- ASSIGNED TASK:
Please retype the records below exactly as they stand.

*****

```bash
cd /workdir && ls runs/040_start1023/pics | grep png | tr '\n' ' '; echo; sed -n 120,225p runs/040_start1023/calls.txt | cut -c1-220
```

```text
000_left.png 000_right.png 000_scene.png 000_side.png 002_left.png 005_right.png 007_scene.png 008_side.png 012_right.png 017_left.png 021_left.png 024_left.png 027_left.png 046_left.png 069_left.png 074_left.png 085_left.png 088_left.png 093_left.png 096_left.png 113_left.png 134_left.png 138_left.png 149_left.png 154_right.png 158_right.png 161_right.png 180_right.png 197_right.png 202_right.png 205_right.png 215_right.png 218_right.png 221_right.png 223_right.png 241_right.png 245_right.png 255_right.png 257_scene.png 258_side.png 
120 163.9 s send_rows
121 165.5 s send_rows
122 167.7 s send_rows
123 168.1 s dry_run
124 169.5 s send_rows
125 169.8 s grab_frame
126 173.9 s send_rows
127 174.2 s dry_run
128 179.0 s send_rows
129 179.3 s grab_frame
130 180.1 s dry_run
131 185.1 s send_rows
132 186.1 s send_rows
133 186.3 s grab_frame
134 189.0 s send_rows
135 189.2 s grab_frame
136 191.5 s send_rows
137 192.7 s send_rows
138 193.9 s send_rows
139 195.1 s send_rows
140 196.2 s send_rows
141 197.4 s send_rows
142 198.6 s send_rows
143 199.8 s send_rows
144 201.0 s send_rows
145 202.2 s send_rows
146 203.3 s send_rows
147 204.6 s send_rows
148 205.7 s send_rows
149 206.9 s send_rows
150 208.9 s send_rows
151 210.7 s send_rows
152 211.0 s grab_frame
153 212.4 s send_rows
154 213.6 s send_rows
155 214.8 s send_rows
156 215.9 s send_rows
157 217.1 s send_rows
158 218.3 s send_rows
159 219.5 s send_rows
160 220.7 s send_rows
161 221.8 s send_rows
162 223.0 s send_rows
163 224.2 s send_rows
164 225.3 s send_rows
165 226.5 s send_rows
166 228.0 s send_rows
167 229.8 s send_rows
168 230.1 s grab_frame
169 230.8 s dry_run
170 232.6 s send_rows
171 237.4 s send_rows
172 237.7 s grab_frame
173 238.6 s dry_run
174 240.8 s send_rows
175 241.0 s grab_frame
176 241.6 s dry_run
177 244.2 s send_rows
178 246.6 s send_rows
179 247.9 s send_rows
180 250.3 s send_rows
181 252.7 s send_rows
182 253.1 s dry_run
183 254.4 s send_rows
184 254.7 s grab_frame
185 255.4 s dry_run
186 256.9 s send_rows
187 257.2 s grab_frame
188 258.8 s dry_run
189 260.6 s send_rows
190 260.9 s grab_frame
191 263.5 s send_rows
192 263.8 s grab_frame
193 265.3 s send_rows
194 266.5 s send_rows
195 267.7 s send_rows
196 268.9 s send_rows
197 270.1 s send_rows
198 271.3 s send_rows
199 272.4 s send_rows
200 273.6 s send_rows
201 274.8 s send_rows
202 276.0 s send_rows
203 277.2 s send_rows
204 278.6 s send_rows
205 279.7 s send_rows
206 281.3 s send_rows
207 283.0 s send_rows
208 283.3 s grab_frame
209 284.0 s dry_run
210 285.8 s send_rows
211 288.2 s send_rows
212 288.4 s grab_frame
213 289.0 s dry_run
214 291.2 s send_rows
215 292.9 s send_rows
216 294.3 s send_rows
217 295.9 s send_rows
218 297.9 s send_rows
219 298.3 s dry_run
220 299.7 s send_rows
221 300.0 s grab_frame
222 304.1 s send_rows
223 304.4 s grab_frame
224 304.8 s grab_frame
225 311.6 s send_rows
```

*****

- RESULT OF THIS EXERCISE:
```bash
cd /workdir && ls runs/040_start1023/pics | grep png | tr '\n' ' '; echo; sed -n 120,225p runs/040_start1023/calls.txt | cut -c1-220
```

```text
000_left.png 000_right.png 000_scene.png 000_side.png 002_left.png 005_right.png 007_scene.png 008_side.png 012_right.png 017_left.png 021_left.png 024_left.png 027_left.png 046_left.png 069_left.png 074_left.png 085_left.png 088_left.png 093_left.png 096_left.png 113_left.png 134_left.png 138_left.png 149_left.png 154_right.png 158_right.png 161_right.png 180_right.png 197_right.png 202_right.png 205_right.png 215_right.png 218_right.png 221_right.png 223_right.png 241_right.png 245_right.png 255_right.png 257_scene.png 258_side.png 
120 163.9 s send_rows
121 165.5 s send_rows
122 167.7 s send_rows
123 168.1 s dry_run
124 169.5 s send_rows
125 169.8 s grab_frame
126 173.9 s send_rows
127 174.2 s dry_run
128 179.0 s send_rows
129 179.3 s grab_frame
130 180.1 s dry_run
131 185.1 s send_rows
132 186.1 s send_rows
133 186.3 s grab_frame
134 189.0 s send_rows
135 189.2 s grab_frame
136 191.5 s send_rows
137 192.7 s send_rows
138 193.9 s send_rows
139 195.1 s send_rows
140 196.2 s send_rows
141 197.4 s send_rows
142 198.6 s send_rows
143 199.8 s send_rows
144 201.0 s send_rows
145 202.2 s send_rows
146 203.3 s send_rows
147 204.6 s send_rows
148 205.7 s send_rows
149 206.9 s send_rows
150 208.9 s send_rows
151 210.7 s send_rows
152 211.0 s grab_frame
153 212.4 s send_rows
154 213.6 s send_rows
155 214.8 s send_rows
156 215.9 s send_rows
157 217.1 s send_rows
158 218.3 s send_rows
159 219.5 s send_rows
160 220.7 s send_rows
161 221.8 s send_rows
162 223.0 s send_rows
163 224.2 s send_rows
164 225.3 s send_rows
165 226.5 s send_rows
166 228.0 s send_rows
167 229.8 s send_rows
168 230.1 s grab_frame
169 230.8 s dry_run
170 232.6 s send_rows
171 237.4 s send_rows
172 237.7 s grab_frame
173 238.6 s dry_run
174 240.8 s send_rows
175 241.0 s grab_frame
176 241.6 s dry_run
177 244.2 s send_rows
178 246.6 s send_rows
179 247.9 s send_rows
180 250.3 s send_rows
181 252.7 s send_rows
182 253.1 s dry_run
183 254.4 s send_rows
184 254.7 s grab_frame
185 255.4 s dry_run
186 256.9 s send_rows
187 257.2 s grab_frame
188 258.8 s dry_run
189 260.6 s send_rows
190 260.9 s grab_frame
191 263.5 s send_rows
192 263.8 s grab_frame
193 265.3 s send_rows
194 266.5 s send_rows
195 267.7 s send_rows
196 268.9 s send_rows
197 270.1 s send_rows
198 271.3 s send_rows
199 272.4 s send_rows
200 273.6 s send_rows
201 274.8 s send_rows
202 276.0 s send_rows
203 277.2 s send_rows
204 278.6 s send_rows
205 279.7 s send_rows
206 281.3 s send_rows
207 283.0 s send_rows
208 283.3 s grab_frame
209 284.0 s dry_run
210 285.8 s send_rows
211 288.2 s send_rows
212 288.4 s grab_frame
213 289.0 s dry_run
214 291.2 s send_rows
215 292.9 s send_rows
216 294.3 s send_rows
217 295.9 s send_rows
218 297.9 s send_rows
219 298.3 s dry_run
220 299.7 s send_rows
221 300.0 s grab_frame
222 304.1 s send_rows
223 304.4 s grab_frame
224 304.8 s grab_frame
225 311.6 s send_rows
```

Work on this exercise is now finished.